Friday, 4 September 2015

Heat

Constant heat stagnates time. In our airbnb (more appropriately, airless bnb) it's less intolerable at night, but still stifling, so it might as well be the middle of the day.  At night, I wake panting for air, as though in the grip of a dragging illness. Leo doesn't sleep well and, lacking diurnal temperature cues, his metabolism becomes untethered. Yesterday he had dinner at 7am and breakfast at lunchtime. With the hours coagulating we are trapped in lassitude. Physical movement slows and mental agility declines; even novels become an effort.

Expansive plans to visit unmissable outlying towns, hatched on the terrace at midnight, are snagged in sleep-deprived torpor by morning. Lofty aspirations to plumb the city's Renaissance heart decay into flaneurism as we trawl back streets for coffee and gelateria through an enervating concoction of limpid heat and acrid cigarette smoke.  In the apartment, the reluctant air conditioner shreds stale air.

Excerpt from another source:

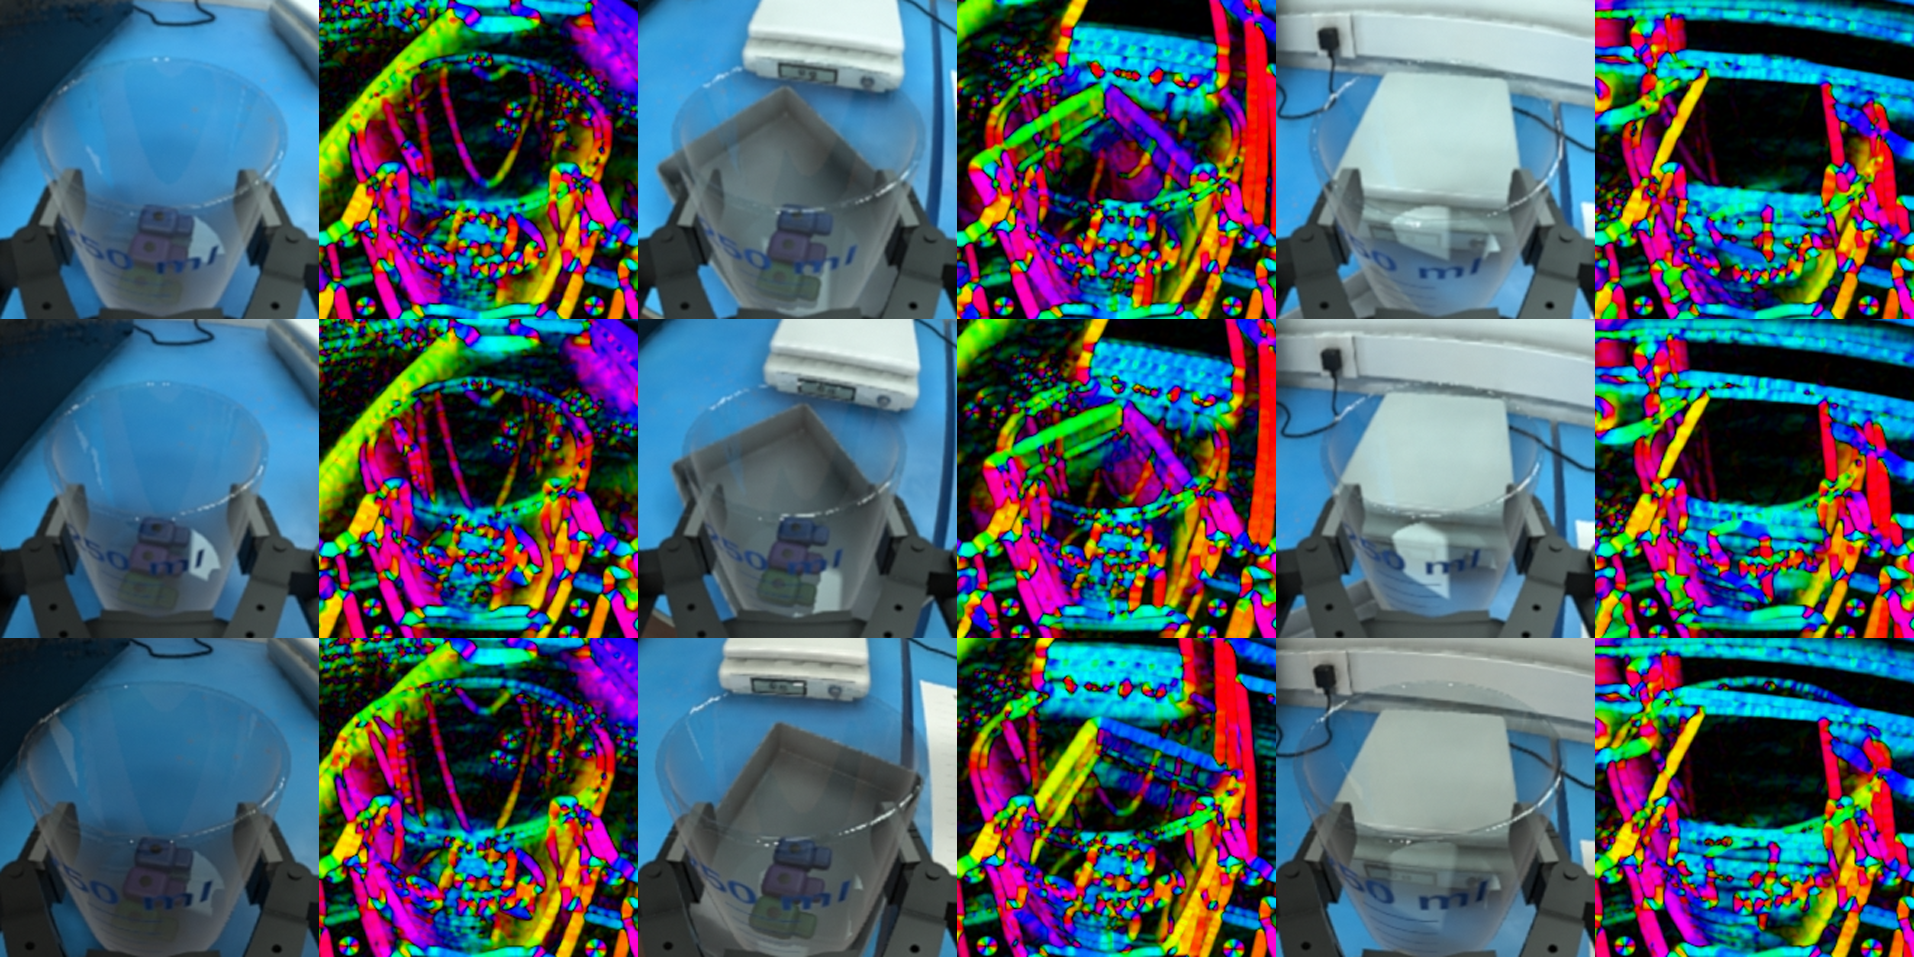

Like the students whose quarter of the city we share, we become nocturnal, venturing out late in the evening when languor has dissipated to merriment.  In the porticoed arcades, meandering locals make unsignalled pauses to greet lounging acquaintances or josh with friends occupying cafe tables punctuating the thoroughfare. Our usual urgent pace dwindles as we rein in urban briskness to avoid trampling them on the crowded pavements.  In an accelerated evolution, over a few days, our higher latitude behaviour has adapted to this new environment, a microcosm of climate change.

Retail life has adopted split shifts to foil the oppressive climate but the evening sessions are too short to compensate for afternoon closing. Topping up supper provisions at a supermarket, our request for a slice of succulent rare beef was turned down. "Five minutes to closing" was the gnomic response. I indulged in a momentary northern European fury before realising how neatly his phrase captured the Italian leitmotif.